2. Apesar do crescente desinteresse e afastamento dos cidadãos da vida e atividade política (e, por conseguinte, dos partidos políticos), não há como ignorar, sobretudo em períodos de campanha eleitoral, todo o “ruído político” produzido e amplamente difundido na comunicação social. A ação política já não é o que era! Perdeu interesse e “qualidade”. Não responde às necessidades, problemas e ambições dos mais novos, esgotou/venceu os mais idosos que já pouco acreditam em mudanças/reformas genuínas e faz-se agora principalmente na televisão, espaço onde se realizam pequenos debates (parcamente elucidativos) que não ganham em audiências a consagrados e duvidosos programas de entretenimento. Já não se organizam grandes comícios ou arruadas, talvez por culpa da pandemia, e usa-se ainda tímida e incorretamente as plataformas digitais, concretamente as redes sociais, aquelas mesmas que permitem aos partidos mais pequenos/emergentes comunicar uma mensagem que não tem palco nos grandes órgãos de comunicação social e, portanto, que não é conhecida do grande auditório.

Se fizesse aqui um pequeno resumo da mensagem que os partidos políticos quiseram passar nestes dias, para além das polémicas que envolveram os animais de estimação de alguns líderes, diria que a grande nota/marca é que António Costa começou a campanha eleitoral a pedir a maioria, mas a 3 dias do voto nas urnas (27 de janeiro) as sondagens da SIC e da RTP apresentaram um cenário de empate técnico (com ligeira vantagem para o PS) e, então, o líder lá acabou a dizer que falava com todos. Na noite eleitoral, marcada por algumas surpresas, todos percebemos que as sondagens/inquéritos amostrais falharam. Porém, ninguém responsável pelas empresas credenciadas pela ERC assumiu tal erro colossal, e foi mais uma vez o “ruído político” – produzido por todos aqueles que deveriam esclarecer o eleitorado – que acabou por triunfar e construir uma narrativa que desprotege a democracia e lhe traça um futuro nada prometedor.

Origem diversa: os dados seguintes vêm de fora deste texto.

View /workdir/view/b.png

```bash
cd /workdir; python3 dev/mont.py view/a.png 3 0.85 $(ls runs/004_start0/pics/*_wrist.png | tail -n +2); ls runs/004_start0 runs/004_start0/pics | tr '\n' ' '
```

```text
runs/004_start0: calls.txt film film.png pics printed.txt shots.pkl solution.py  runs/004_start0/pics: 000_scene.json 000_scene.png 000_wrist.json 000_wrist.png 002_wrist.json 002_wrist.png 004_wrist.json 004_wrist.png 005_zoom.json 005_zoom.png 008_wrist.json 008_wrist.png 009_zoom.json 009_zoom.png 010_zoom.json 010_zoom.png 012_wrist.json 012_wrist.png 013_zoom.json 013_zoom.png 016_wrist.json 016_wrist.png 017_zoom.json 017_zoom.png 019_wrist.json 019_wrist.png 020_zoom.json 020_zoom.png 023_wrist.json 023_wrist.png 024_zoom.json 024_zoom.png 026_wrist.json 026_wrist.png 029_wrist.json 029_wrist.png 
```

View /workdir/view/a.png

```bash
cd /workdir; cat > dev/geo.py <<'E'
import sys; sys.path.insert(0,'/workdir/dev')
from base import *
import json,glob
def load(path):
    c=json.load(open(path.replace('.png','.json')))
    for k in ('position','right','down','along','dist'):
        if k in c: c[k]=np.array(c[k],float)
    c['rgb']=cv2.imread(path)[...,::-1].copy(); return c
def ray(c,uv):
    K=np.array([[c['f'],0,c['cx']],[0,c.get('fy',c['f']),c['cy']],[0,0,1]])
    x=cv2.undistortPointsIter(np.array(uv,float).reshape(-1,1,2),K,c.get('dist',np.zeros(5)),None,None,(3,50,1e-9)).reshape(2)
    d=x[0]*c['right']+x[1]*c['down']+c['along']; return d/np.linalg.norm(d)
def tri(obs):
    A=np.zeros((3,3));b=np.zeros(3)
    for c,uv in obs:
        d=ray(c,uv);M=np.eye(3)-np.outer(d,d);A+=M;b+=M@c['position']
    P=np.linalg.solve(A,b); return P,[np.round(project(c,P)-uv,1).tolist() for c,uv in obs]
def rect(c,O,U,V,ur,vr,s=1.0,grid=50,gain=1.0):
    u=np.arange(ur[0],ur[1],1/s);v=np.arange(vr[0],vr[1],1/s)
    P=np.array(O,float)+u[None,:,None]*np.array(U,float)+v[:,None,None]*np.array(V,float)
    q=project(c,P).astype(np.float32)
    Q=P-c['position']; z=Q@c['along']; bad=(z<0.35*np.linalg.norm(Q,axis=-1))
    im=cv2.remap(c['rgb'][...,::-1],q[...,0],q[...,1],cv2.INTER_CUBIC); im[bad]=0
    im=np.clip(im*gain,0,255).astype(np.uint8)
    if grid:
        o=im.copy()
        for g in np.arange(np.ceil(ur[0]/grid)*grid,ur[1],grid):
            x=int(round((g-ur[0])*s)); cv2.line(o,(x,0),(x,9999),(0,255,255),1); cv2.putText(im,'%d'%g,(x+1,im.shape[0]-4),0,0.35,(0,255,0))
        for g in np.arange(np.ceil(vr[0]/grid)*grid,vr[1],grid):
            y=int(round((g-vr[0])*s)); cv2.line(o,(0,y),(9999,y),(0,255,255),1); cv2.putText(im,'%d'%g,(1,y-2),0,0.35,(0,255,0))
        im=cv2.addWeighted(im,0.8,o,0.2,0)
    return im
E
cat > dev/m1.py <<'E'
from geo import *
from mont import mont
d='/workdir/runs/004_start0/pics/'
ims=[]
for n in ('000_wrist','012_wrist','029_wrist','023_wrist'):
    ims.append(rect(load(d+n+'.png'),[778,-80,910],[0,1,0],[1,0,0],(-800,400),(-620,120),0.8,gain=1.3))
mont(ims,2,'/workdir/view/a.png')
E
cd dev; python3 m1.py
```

Desenganem-se todos os que julgam que o ruído político acabou com as eleições realizadas em janeiro último. Muito pelo contrário, ele aumentará nos próximos tempos e evidenciará o quanto vivemos numa sociedade que promove a alienação do espectador, que já só dá importância ao que é escândalo/estrondo (e que instiga quase uma imediata resposta pública), moda ou ‘espetáculo’ (pura distração), ainda por mais se for direcionado a alguém que optou por viver alheado de todos os interesses/lobbies instalados e que rodeiam o (nosso) atual sistema político. Em suma, todos os elementos que hoje afetam e/ou perturbam (deliberadamente) o processo de comunicação política (e, por conseguinte, de conhecimento nesta área), têm como principal intenção reforçar o controlo das elites oligárquicas sobre o sistema e afastar os cidadãos da vida política e das instituições.